Depending how you looked at it, the champions of the night may have been Sotheby’s or Austin or a few charities she’s promised to donate an undisclosed portion of the proceeds to.

Or it could have been the buyers of one-of-a-kind memorabilia who won. One man raised his hands over his head in victory and hugged the woman seated next to him after bidding 635,000 pounds ($801,500) for the rhinestone-studded crown and red fake fur cloak Mercury wore on stage at the end of every show during Queen’s last tour in 1986.

The auction opened with the sale of the graffiti-tagged door to the garden of Mercury’s home that quickly blew past the high estimate of 25,000 pounds ($31,250) projected before the sale and led to a bidding war that lasted nearly 20 minutes.

The green door covered in hand-painted love notes from fans who made a pilgrimage to the house in the tony Kensington section of London sold for an eye-popping 412,750 pounds ($521,000).

All of the proceeds of the sale of a Cartier onyx and diamond ring given to Mercury by his friend, Elton John, that sold for 273,000 pounds ($344,000) were to go to the “Rocket Man” singer’s AIDS charity.

Art sold at the auction included prints by Pablo Picasso (190,500 pounds; $240,000), Salvador Dalí (48,260 pounds; $60,900); and Marc Chagall (63,500; $80,000), antique furniture and numerous cat figurines.

For the past month, fans of Mercury who couldn’t afford those kind of prices — or just wanted to see his high-top Adidas, diamond brooches, or a sequined jacket — could view them for free in Sotheby’s galleries. More than 140,000 visitors from around the world queued up outside the elegant auction house to take a tour.

Publicity from “Freddie Mercury: A World of his Own” drove up bidding for online auctions that began last month and closes next week.

Even items being sold online that had seemed like they might be in reach for some average buyers eclipsed pre-sale estimates.

A collection of chopsticks once estimated to fetch 40-60 British pounds ($50-75) had a current bid 1,200 pounds ($1,500) Wednesday.

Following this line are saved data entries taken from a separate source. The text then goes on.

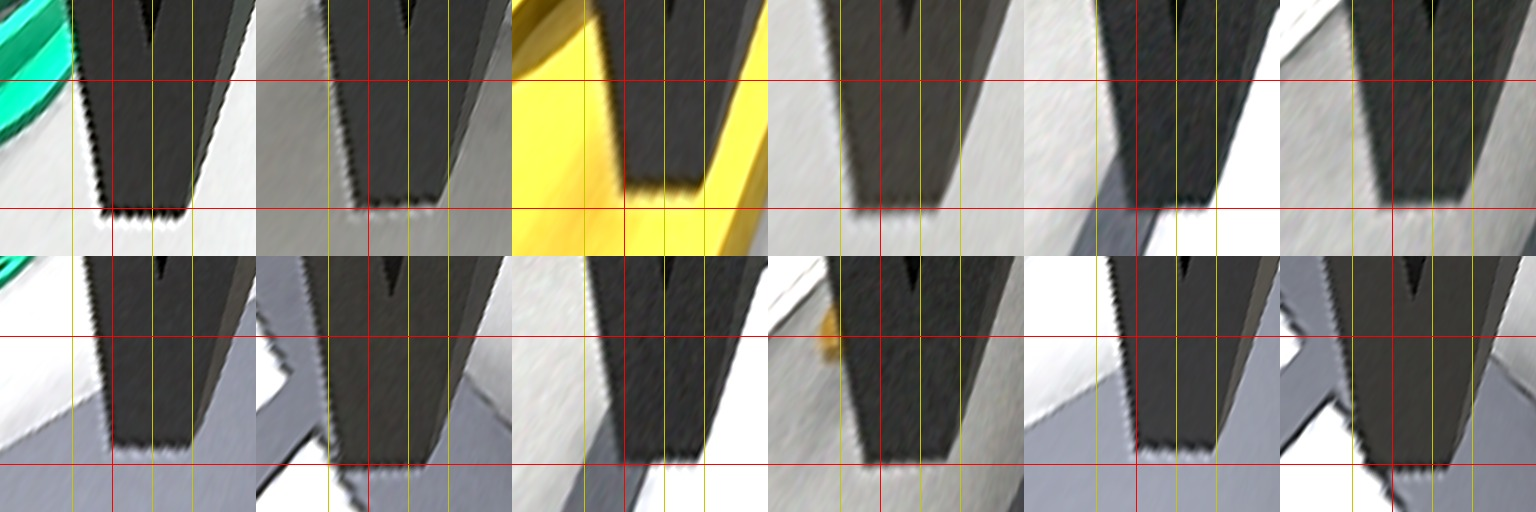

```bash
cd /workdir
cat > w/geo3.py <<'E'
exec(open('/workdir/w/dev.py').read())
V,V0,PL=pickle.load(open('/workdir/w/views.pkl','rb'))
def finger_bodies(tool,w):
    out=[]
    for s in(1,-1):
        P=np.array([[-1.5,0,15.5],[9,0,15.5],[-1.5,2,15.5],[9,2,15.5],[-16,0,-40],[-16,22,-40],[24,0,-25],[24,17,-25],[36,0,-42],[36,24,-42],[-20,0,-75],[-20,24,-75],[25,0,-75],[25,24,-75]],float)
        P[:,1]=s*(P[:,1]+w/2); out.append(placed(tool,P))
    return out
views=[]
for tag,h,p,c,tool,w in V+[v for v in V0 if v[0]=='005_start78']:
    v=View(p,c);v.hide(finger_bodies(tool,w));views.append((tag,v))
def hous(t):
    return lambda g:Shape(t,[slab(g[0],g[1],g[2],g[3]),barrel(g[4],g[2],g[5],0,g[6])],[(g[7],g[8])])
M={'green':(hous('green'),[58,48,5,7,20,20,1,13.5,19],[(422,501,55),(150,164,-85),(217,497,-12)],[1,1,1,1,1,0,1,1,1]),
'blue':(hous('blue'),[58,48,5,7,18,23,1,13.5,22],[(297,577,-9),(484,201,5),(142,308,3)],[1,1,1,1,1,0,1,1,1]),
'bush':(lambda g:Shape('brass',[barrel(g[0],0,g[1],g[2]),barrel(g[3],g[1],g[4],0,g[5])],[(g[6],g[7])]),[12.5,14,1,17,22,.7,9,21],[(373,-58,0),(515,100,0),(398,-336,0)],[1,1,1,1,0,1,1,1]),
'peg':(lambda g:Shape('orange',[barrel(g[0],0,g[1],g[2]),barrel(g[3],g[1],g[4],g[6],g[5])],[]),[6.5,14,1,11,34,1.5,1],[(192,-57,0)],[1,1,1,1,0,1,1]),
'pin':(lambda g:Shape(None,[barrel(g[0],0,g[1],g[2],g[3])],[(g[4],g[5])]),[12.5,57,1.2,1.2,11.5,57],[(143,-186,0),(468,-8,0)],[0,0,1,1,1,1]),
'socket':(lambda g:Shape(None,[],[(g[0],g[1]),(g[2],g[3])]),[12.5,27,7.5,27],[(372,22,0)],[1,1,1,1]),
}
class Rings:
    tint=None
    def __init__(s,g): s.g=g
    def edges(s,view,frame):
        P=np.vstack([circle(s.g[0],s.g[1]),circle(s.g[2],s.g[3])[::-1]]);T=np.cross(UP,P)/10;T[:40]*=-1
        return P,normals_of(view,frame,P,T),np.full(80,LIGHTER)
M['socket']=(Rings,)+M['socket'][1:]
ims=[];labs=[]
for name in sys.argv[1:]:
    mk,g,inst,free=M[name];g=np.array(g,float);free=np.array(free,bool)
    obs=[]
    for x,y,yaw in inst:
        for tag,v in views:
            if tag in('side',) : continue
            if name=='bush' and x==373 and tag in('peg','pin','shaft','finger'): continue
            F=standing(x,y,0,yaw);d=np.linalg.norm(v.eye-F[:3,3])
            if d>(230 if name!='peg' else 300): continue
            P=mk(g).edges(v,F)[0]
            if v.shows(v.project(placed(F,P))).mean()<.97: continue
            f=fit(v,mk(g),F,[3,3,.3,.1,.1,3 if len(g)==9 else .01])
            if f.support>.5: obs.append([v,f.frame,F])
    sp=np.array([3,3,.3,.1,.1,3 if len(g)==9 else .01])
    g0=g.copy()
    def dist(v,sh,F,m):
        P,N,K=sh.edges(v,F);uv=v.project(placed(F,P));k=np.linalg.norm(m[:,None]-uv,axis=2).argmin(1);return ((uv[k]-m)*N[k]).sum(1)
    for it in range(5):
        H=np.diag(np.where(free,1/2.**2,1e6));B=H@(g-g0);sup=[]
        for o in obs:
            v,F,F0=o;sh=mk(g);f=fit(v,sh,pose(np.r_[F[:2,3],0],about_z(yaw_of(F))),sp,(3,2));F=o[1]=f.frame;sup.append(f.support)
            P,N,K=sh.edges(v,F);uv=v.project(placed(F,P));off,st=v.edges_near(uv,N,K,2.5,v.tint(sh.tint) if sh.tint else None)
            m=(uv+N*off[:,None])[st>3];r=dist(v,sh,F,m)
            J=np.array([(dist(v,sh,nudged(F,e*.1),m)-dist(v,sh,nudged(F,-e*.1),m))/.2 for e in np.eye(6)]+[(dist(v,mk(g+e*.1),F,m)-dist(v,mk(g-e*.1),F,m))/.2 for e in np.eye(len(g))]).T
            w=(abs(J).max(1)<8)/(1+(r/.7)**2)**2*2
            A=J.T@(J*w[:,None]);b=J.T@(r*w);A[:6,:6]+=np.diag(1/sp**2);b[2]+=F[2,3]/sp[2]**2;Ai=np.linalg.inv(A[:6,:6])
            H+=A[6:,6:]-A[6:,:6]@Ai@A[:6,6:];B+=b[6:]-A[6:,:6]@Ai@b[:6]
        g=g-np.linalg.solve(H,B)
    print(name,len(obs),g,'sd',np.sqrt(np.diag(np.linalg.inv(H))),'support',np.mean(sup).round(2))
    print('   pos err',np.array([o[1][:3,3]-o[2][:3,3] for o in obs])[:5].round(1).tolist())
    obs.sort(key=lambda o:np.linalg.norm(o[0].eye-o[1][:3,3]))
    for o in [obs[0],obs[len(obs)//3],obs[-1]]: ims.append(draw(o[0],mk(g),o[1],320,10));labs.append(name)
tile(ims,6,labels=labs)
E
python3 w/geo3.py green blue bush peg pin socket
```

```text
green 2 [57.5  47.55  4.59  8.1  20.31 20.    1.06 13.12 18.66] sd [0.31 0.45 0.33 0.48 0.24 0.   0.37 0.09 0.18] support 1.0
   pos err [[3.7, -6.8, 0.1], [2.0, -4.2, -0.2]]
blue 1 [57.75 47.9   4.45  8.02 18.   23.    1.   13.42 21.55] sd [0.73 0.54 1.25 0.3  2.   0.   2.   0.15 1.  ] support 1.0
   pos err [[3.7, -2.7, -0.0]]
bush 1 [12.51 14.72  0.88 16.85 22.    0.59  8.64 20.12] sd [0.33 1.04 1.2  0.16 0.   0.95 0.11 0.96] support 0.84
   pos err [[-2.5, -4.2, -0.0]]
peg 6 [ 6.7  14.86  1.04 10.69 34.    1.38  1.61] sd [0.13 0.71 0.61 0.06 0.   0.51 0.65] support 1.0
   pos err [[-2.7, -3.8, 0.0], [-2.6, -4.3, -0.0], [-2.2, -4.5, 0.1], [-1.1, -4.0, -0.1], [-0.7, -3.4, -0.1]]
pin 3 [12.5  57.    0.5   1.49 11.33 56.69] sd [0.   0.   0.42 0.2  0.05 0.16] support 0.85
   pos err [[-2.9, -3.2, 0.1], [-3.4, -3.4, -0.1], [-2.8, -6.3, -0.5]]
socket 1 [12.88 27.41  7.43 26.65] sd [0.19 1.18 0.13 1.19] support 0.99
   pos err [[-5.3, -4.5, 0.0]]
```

One of the quirkier items, a silver moustache comb from Tiffany & Co, that had been expected to set a buyer back 400 to 600 pounds ($500—750) had a bid at 35,000 pounds ($43,750).

The Yamaha baby grand piano that Mercury wrote some of Queen’s greatest hits on was one of the few items that sold for less than its estimated price tag, though it still sold for the most amount of money.

It had been expected to sell for as much as 3 million pounds ($3.75 million) but sold for 1.7 million pounds ($2.2 million). Sotheby’s said it was the highest price ever paid for a composer’s piano, but they didn’t provide information on the previous record.

Other items that were treasured by fans were Mercury’s draft lyrics to “Somebody to Love” (241,000 pounds; $304,000), and “Don’t Stop Me Now” and “We Are the Champions,” which both fetched the same final prices: 317,500 pounds; $400,700.

The drafts showed songs at their inception, with “Bohemian Rhapsody” scratched on stationery from the defunct British Midland Airways. The song was originally named “Mongolian Rhapsody” before that was crossed out.

The song ends with the words: “Nothing really matters to me,” a line that certainly didn’t apply to Mercury’s myriad possessions.